La pecora con le zampe legate era sdraiata su un tavolo o su un telo, oppure tenuta tra le gambe in posizione verticale sulle zampe posteriori per mezzo di un particolare strumento: il morsetto da tosatura. La pecora veniva tosata con normali forbici usate anche in casa e di solito si cominciava a tagliare vicino alla cute, per poi procedere verso il basso. Il vello così ottenuto è poi diviso in varie parti da cui si ottengono vari tipi di lana. Il peso medio del vello tosato dalle razze migliori è di circa 4,3 kg per capo di bestiame.

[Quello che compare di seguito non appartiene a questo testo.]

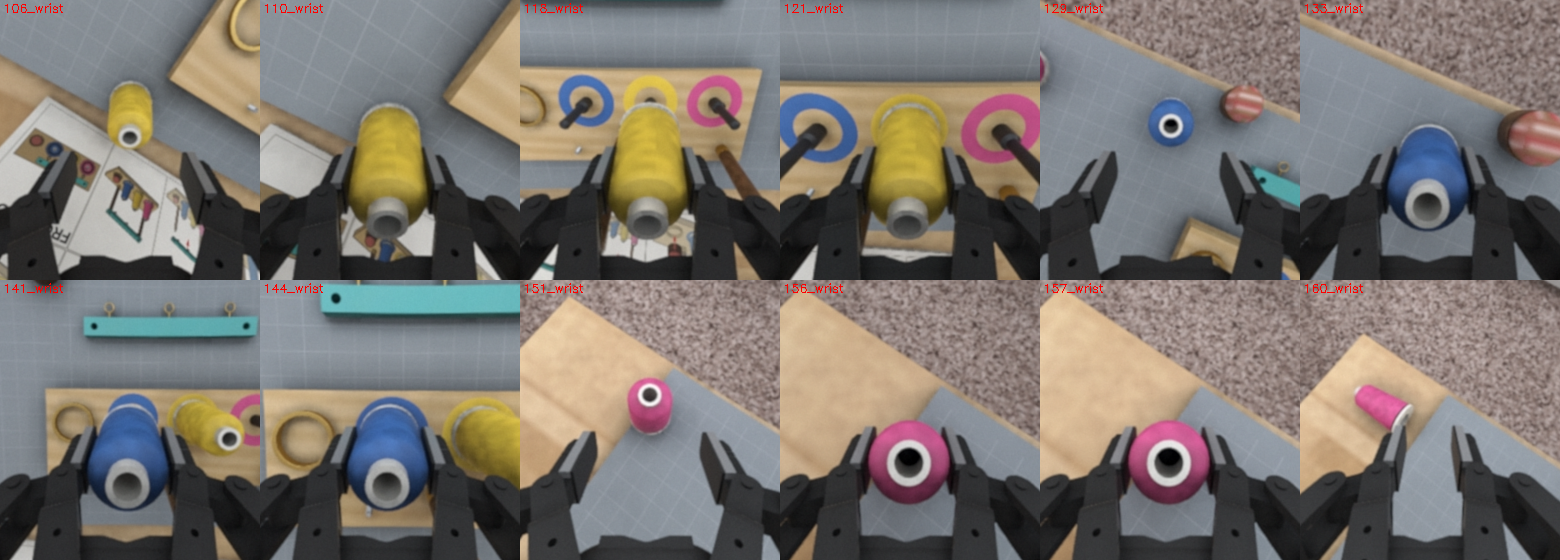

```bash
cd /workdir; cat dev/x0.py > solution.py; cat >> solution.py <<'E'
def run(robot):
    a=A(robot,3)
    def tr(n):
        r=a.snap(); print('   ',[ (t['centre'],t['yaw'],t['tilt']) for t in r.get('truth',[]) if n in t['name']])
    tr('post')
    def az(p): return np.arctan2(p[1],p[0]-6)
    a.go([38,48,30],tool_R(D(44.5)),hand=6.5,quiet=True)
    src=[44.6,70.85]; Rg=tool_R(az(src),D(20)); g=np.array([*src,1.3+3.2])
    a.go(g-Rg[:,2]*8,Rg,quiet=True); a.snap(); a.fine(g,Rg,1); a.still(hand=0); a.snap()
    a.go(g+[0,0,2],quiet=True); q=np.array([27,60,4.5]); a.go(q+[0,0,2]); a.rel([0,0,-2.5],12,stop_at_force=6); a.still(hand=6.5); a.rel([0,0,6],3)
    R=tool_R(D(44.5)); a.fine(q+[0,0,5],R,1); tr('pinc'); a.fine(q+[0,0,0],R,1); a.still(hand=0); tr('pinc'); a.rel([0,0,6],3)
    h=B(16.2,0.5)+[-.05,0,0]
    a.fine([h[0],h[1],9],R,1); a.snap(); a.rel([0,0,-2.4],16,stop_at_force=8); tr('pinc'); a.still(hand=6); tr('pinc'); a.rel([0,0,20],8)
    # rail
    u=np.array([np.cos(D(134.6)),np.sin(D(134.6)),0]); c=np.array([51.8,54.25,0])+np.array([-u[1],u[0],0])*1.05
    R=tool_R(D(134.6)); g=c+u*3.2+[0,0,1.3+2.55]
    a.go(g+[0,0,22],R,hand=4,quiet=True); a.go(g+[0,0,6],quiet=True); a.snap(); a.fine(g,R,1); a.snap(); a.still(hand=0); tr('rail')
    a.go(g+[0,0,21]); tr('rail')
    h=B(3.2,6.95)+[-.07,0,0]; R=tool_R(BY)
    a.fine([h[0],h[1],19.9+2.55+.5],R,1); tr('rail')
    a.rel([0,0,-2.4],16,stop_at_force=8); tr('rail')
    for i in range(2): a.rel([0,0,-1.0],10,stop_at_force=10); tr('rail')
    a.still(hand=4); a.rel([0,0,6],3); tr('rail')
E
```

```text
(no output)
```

Il vello si presenta come una massa di fibre intrecciate. Le fibre verranno prima sottoposte ad una cernita per la classificazione della qualità, legata fondamentalmente alla corrispondenza della parte del corpo dell’animale; la qualità migliore proviene da fianchi e spalle, poi dalla schiena, dalle cosce, dal collo e così via. Nella cernita delle fibre vengono inoltre fatte valutazioni finalizzate alla destinazione d’uso e legate alle caratteristiche di lunghezza e di finezza delle fibre; vengono accoppiati quei velli con caratteristiche simili per realizzare filati più sottili e morbidi o più robusti e resistenti.

La fase successiva è il lavaggio delle fibre per l’eliminazione dello sporco e delle impurità, naturalmente presenti nel vello dell’animale: grasso, sudore, terriccio, escrementi e residui vegetali. Il lavaggio avveniva in primavera in questo modo: le donne riempivano un grande mastello di legno con la lana sporca e lo deponevano sotto allo scolo delle grondaie per utilizzare se possibile l’acqua piovana. Il contenuto veniva mescolato spesso e non veniva usato nessun sapone. Si poteva anche ricorrere al lavaggio nel torrente o in un rio: la lana veniva deposta in cesti immersi nell’acqua in modo che la corrente svolgesse la parte più grossa del lavoro di pulizia e poi si passava al mastello. La lana pulita veniva riposta in cesti a sgocciolare e successivamente stesa su ringhiere di legno o steccati ad ad asciugare. Dopo diversi giorni a girarla e rigirarla la lana ben secca veniva riposta in sacchi per la cardatura.

Cardatrice per lana

Cardatrice per lana

La cardatura è la procedura di preparazione del filato di lana che precede la fase finale di filatura delle fibre. In questa fase, i fiocchi di lana vengono pettinati e districati per allineare ed ordinare parallelamente le fibre. L’utensile tradizionale per la cardatura manuale è una speciale spazzola in legno con i denti di ferro. La lana viene lavorata con l’impiego di due spazzole. Una spazzola è tenuta ferma e su di essa vengono disposti alcuni fiocchi di lana, pochi per volta. La seconda spazzola viene passata sopra con movimenti regolari per districare e ordinare le fibre. Le fibre allineate vengono quindi arrotolate in batuffoli, pronte per l’operazione di filatura. In tempi antichi questa lavorazione era realizzata con l’impiego di un fiore di cardo secco, dal quale deriva il nome di cardatura. Con la cardatura la lana poteva già essere usata nell’imbottitura di cuscini e materassi.

La fase finale è l’operazione di filatura, fatta dalle donne di casa nei pomeriggi delle giornate invernali e durante le lunghe veglie serali nelle stalle. Questa consiste nel tiraggio e nella torsione delle fibre cardate, per formare un filo continuo tramite un arcolaio. Le donne più abili ottenevano un bel filo avvolto su una spoletta che, una volta piena, veniva infilata su una bacchetta di ferro dell’arcolaio stesso. Dalle spolette si passava ai gomitoli e alle matasse.

Arcolaio

Arcolaio

La lana era usata nel suo colore naturale, ma poteva essere tinta con tinture casalinghe ricavate da erbe e piante (foglie di frassino, mallo delle noci, ecc.) presenti nel territorio, in grosse pentole che bollivano sul fuoco del camino. Il filo dei gomitoli veniva in parte lavorato ai ferri per maglie, sciarpe, calze, ecc. ed in parte portato dal tessitore per ricavarne tessuto o coperte.